Если начинать новую жизнь, то по-настоящему с чистого листа.
* * *
Вадим
Смотрю на перекошенное ненавистью лицо Арины, слушаю её агрессивные вопли и вижу своё отражение. Пусть я не оскорблял Зою, но повёл себя ничуть не лучше, а намного хуже…
Хочется выскочить вслед за девушкой, догнать и извиниться. Но вместо этого приходится успокаивать и проводить воспитательную беседу с сестрой. Ругаю и убеждаю не только её, но и себя.
Почему из всех женщин мира на месте Зои оказалась дочь Мезецкого?
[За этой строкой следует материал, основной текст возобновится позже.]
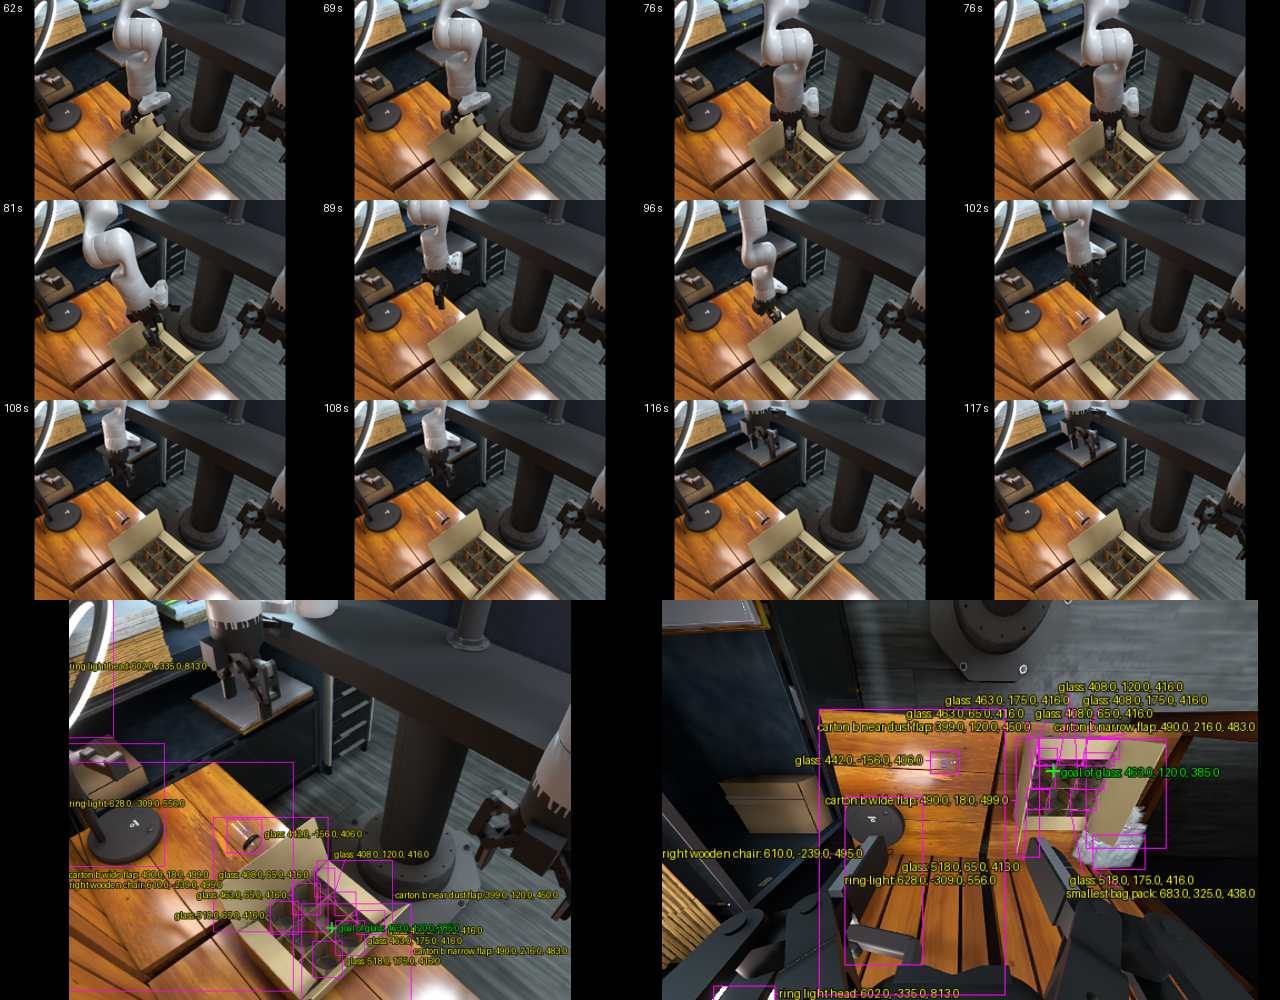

Более того, именно та из его дочерей, с которой у меня упорно ассоциируется день похорон, визит к убийце мамы и последующее избиение охранниками…
Во мне будто живут два человека. Один без ума от девушки, а второй не даёт забыть, что она – Мезецкая…
В течение дня несколько раз набираю номер Зои, но она не отвечает. Это понятно – она обиделась и не хочет меня слышать. Чем больше проходит времени, тем более отвратительным себе я кажусь. Я понимаю, почему повёл себя так, но это никоим образом меня не оправдывает. Тем более, что нет гарантии, что это не повторится. Вернее, не повторилось бы, если бы гипотетически мы продолжили близкое общение.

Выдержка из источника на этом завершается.